Virginia has no official state song.  It has a Virginia Official Song Emeritus.  Ok.  So what’s the problem?  No one would be caught singing the  Virginia Official Song Emeritus, Carry Me Back to Old Virginny, written by an African American man named James Allen Bland who was born in 1854 in New York. 
 

Some history:

James “Jimmy” Allen Bland was born on October 22, 1854 in Flushing, Long Island, New York. When he was 12 and living in Philadelphia, Pennsylvania, he saw an old black man playing a banjo and singing spirituals. He fell in love with the banjo and tried to make one using bailing wire for strings. This didn’t work very well and, besides, a big kid took it and broke it into pieces. Jimmy’s father bought him a real banjo for $8.00 and Jimmy taught himself to play… very well.

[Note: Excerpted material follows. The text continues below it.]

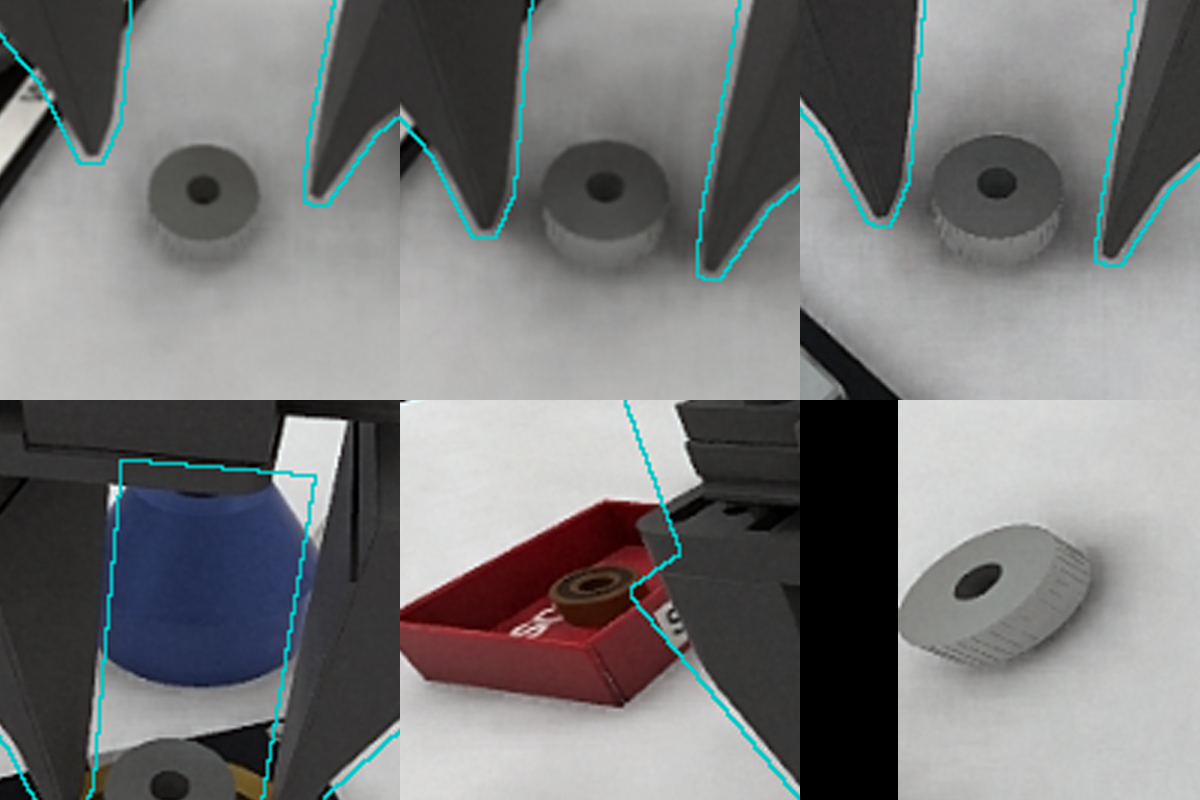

Later, the family moved to Washington, D.C., where Jimmy finished high school and enrolled in Howard University. He was so talented and had become so proficient with the banjo that he was entertaining professionally at private parties and in hotels and restaurants from the time he was 14.

At Howard University, he met a young lady named Mannie Friend. On a trip with Mannie to her birthplace in Tidewater, Virginia, Alan Bland composed “Carry Me Back to Old Virginny”. Sitting on the banks of the James River, Mannie wrote the words down on paper while Jimmy played and sang to her.